Я, впрочем, нашёл какие-то аргументы, выставил его идиотом, и каким-то радужным раздолбаем навроде прочих.
Но сердце моё было неспокойно».
Он говорит: «Я люблю письма. Звонить не люблю. Мне всегда было трудно звонить куда-то — в ЖЭК, в справочную или просто родственникам. Как-то тревожно мне было слышать чужой незнакомый голос — проще было дойти до конторы, посмотреть на вывеску и убедиться, что всё там закрыто. А как началась эта революция с компьютерами, так мне прям карта и пошла. Сперва ведь у нас никакой рекламы в них не было.
Знакомые писали, только знакомые.
Потом я по больничкам стал лежать — ну, а как там стало можно письма получать, мне и горе не беда стало.
Или вот мне сегодня пришло письмо. Начиналось оно так: „Итак, сейчас я задам вам несколько вопросов. Отвечая на них, вы поможете не только мне лично, но и социуму вообще. Уверяю вас, также вы получите и личное удовлетворение, однако это будет зависеть от вашей искренности“.

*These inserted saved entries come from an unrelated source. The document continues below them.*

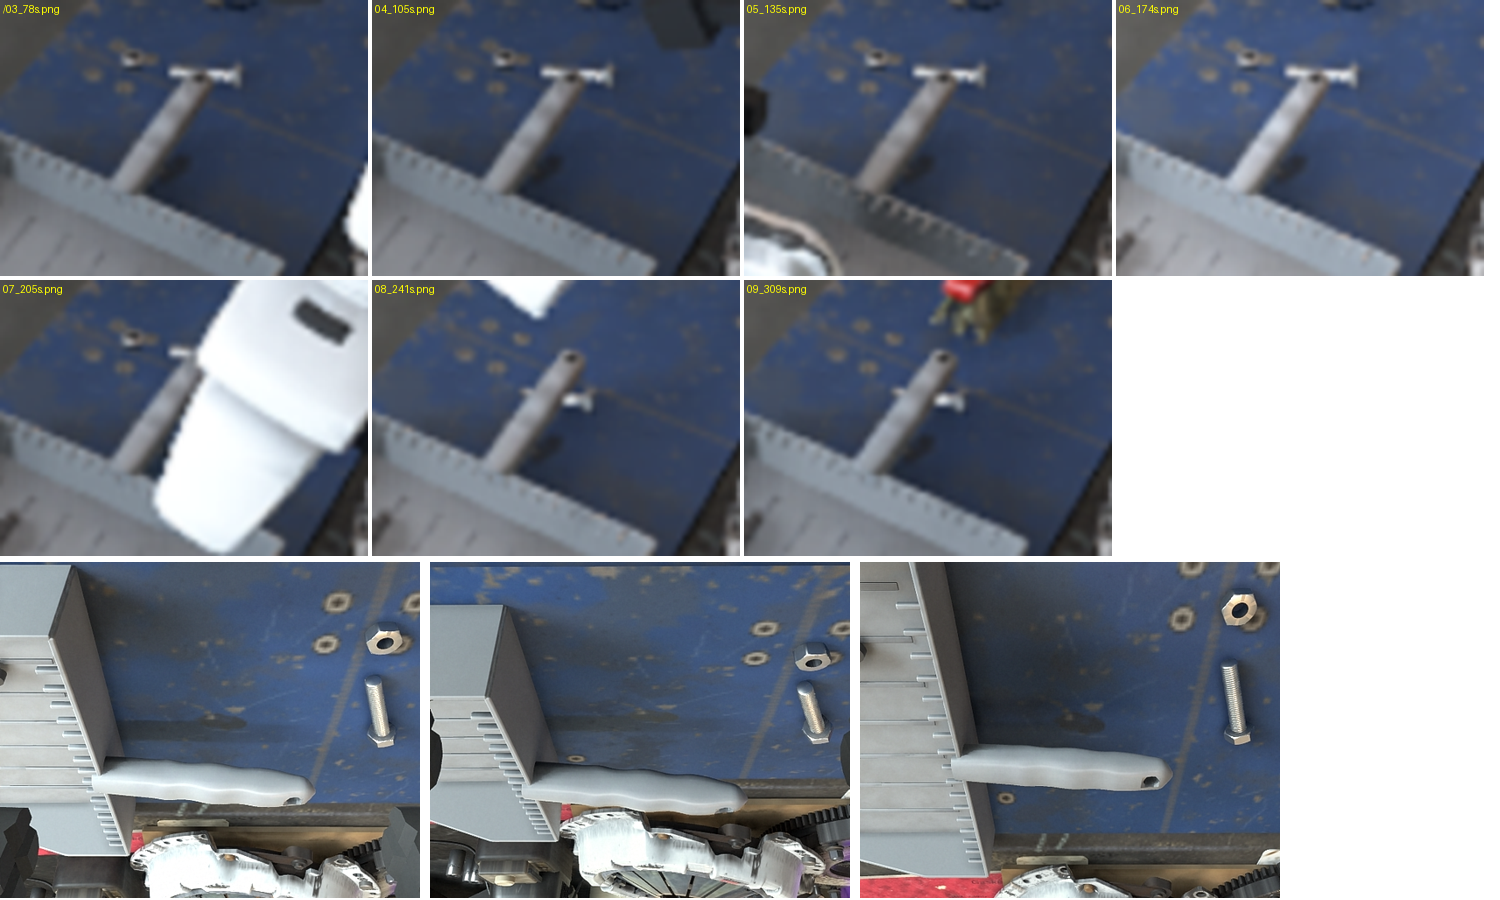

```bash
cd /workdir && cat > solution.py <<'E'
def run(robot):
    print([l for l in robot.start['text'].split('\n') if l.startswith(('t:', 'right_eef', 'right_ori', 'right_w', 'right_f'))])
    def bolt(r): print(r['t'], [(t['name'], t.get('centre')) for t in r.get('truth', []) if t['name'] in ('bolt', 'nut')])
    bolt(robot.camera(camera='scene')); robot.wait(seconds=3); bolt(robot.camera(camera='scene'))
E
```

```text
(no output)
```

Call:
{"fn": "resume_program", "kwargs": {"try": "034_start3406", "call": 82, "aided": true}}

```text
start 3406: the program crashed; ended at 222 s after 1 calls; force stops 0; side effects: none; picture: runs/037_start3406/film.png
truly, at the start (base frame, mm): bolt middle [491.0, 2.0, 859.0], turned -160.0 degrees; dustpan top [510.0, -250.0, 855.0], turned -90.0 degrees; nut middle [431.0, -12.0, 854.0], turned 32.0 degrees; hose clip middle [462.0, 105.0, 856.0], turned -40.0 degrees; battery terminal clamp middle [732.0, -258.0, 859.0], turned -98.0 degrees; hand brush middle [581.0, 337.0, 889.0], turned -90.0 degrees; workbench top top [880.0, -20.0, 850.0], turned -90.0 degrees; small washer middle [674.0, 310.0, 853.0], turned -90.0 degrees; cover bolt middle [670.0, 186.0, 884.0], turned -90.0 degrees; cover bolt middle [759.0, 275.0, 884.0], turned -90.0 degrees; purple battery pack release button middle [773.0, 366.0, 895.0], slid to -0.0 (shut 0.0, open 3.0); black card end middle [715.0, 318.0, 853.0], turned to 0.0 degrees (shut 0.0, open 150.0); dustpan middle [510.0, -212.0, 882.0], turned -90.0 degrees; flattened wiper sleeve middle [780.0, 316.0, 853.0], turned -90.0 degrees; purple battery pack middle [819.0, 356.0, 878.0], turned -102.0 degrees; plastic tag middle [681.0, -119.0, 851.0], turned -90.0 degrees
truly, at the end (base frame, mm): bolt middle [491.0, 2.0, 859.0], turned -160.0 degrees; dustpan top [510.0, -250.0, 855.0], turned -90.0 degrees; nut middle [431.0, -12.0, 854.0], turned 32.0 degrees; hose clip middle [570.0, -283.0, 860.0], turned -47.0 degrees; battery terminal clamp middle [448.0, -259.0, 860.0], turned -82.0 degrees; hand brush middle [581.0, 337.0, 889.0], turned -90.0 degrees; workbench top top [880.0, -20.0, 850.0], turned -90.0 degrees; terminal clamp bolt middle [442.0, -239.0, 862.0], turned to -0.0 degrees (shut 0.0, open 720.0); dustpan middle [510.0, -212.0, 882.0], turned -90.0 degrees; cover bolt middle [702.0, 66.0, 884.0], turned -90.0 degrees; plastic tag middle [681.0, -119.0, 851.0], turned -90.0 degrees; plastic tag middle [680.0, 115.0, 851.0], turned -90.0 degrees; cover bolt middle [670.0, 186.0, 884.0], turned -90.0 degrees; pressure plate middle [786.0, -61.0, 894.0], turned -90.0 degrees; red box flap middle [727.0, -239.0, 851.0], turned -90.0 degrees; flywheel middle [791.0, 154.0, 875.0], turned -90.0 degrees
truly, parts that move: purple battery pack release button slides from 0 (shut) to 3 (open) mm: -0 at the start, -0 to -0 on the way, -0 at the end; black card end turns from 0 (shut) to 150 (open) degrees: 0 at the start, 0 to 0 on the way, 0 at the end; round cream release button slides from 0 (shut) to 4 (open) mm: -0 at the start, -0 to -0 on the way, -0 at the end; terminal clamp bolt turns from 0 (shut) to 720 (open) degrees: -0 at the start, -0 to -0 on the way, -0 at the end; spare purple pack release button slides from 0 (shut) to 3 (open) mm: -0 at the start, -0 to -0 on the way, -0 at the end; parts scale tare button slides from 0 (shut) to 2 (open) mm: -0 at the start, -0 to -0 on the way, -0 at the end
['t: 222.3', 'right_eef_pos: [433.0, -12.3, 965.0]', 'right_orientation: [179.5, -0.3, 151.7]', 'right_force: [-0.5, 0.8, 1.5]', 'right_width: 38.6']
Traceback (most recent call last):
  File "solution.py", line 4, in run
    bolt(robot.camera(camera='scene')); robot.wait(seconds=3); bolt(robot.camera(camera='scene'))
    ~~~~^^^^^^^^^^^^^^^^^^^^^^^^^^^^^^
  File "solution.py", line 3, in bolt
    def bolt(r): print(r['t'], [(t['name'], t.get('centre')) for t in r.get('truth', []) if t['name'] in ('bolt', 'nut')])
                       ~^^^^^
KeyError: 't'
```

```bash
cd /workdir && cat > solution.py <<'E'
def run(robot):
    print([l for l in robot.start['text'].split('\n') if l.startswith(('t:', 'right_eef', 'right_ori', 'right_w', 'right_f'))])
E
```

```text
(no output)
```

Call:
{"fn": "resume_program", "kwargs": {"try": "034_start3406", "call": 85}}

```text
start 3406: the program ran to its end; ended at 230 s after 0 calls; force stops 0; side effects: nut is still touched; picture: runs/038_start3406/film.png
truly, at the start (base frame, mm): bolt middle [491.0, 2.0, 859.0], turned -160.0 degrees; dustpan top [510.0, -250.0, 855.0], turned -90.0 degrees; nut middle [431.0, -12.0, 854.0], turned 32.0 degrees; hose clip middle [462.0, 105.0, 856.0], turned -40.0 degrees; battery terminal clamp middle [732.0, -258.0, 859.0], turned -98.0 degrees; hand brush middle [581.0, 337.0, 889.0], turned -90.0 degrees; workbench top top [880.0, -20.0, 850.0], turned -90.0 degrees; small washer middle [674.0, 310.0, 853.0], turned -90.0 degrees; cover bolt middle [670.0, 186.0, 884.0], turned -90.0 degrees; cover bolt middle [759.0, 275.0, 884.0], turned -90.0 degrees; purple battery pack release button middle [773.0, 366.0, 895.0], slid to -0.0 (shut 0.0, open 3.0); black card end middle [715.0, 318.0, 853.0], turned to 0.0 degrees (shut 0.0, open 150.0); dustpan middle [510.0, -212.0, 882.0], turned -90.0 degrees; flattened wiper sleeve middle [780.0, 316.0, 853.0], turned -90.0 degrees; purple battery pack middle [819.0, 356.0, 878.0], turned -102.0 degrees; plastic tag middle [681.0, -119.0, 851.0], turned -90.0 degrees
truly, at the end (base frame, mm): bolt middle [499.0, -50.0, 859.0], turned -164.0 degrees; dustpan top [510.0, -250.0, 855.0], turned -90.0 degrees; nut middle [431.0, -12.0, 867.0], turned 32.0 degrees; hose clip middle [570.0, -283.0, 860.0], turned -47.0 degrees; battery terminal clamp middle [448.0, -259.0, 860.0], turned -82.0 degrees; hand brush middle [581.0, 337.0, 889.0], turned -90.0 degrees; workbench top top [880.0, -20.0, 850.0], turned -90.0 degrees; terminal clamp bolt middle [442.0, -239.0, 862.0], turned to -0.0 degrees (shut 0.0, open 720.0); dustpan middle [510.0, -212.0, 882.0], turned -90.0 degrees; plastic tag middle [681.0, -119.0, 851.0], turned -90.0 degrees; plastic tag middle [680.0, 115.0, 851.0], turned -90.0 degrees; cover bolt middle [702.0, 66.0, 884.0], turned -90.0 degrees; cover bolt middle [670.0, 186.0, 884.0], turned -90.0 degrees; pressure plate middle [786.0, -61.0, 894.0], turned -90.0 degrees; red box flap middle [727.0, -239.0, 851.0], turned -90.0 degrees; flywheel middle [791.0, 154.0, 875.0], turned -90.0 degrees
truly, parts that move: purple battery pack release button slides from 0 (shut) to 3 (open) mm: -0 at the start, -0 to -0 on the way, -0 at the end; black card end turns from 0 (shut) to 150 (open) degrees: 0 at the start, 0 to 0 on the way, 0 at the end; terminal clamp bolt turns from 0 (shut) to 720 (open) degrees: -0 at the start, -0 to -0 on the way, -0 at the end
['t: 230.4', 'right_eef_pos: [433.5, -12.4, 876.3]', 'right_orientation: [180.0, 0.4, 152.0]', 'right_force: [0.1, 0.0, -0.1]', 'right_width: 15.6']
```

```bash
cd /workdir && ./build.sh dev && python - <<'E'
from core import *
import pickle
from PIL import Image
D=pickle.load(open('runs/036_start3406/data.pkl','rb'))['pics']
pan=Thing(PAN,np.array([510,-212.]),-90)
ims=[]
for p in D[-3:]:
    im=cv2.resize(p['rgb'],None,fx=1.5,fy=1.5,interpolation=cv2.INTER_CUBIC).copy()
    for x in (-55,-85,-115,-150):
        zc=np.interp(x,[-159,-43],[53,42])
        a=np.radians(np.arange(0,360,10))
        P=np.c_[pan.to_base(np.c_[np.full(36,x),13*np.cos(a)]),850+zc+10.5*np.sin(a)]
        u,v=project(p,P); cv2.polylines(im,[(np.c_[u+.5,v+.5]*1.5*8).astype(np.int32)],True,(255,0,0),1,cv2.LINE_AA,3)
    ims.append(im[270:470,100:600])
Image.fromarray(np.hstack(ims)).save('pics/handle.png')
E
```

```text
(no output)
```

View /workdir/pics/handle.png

И я подумал, что в жизни есть такое правило — если что-то хорошо начинается, то добра не жди».
Он говорит: «А меня реально бесит, когда люди мне рассказывают о себе. Ненавижу. Вот спросишь кого-то: „В котором часу встречаемся?“ — А он тебе: „Значит, так… В пять я заканчиваю, там у нас ещё на мосту пробка… А потом мне заправится надо — это ещё… Десять, нет пятнадцать минут до тебя“. Я тебя, твою мать, что спросил? Я спросил тебя, когда мы встречаемся. Мне про твою жизнь знать не надо. Мы с тобой уже десять лет знакомы, мне надо знать, когда ты документы привезёшь.
Ты должен сказать: в шесть часов.
И привезти, твою мать, наряды, в шесть часов. А если ты скажешь мне, что привезёшь в шесть тридцать, то я это дело тоже пойму, но ты, твою мать, передо мной устным счётом занимаешься и рассказываешь ненужные подробности. И так у нас везде.
А этого ты, твою мать, наоборот, твою мать, спрашиваешь: „Ты им отделку сделал?“
А он тебе: „Виктор Иванович, тут у нас такая беда была, гайцы нас тормознули, и мы вместо рынка с ними расплатились, а ещё у меня жена беременная“. Мне, твою мать, неинтересно, что у тебя жена беременная, ну беременная, так ты уйди в декрет тогда. Я тебя спросил, сделал ли ты отделку, и ты мне, во первых словах своих уже ответил. Понял я со второго слова, что отделки ты не сделал, ну и зачем ты мне свою жизнь рассказываешь? Нет, я, твою мать, знаю — зачем. Причём ты ведь не для меня это всё рассказываешь, ты же знаешь, что я тебе скажу, беременная у тебя жена или не беременная, ты ж меня не первый день знаешь.
Ты это всё себе рассказываешь, чтобы себя убедить, что так жить можно.
А так жить нельзя.
Или вот жена мне говорит, что я её разлюбил, наверное, потому что стал холоден.
И теперь у неё тоска, твою мать. Но я-то знаю, что никто никого не разлюбил, ни я её, ни она меня, просто, твою мать, у нас у всех кризис, и нам страшно, и за себя и за детей, потому что хрен они нас прокормят, а уж про то, что вылечат, я и вовсе не заикаюсь. А за детей страшно, потому что они бестолковые, были б толковые, я бы и бровью не повёл, а так мне страшно, да. Но я молчу, меня спросят: „Когда наряды будут?“ так я отвечаю: „Привезу завтра в десять“. Меня спросят, как там с отделкой, так я честного говорю, что не успели. Будет через неделю, ручаюсь.
Ну и лежу с женой и говорю ей: „Милая, всё будет хорошо, только устал я очень, и не по себе“. А в боку что-то ноет, прям мочи нет, правда, но я говорю: „Потом, милая, всё и будет, потом. Потерпи“. Что мне ей, подробности рассказывать? Этого не надо».
Он говорит: «Мы тут все лежим в безделье, а время течёт мимо нас. Так я расскажу, что видал людей, которые управляли временем. Не то, чтобы они вертели им как хотели, но пытались — точно. Это довольно странная история про юбилей одного самодеятельного коллектива, который я давно знал и даже дружил с некоторыми основателями. В моей стране отношение к ученым было когда-то особым — сродни наполеоновскому желанию поместить их в середину вместе с ослами.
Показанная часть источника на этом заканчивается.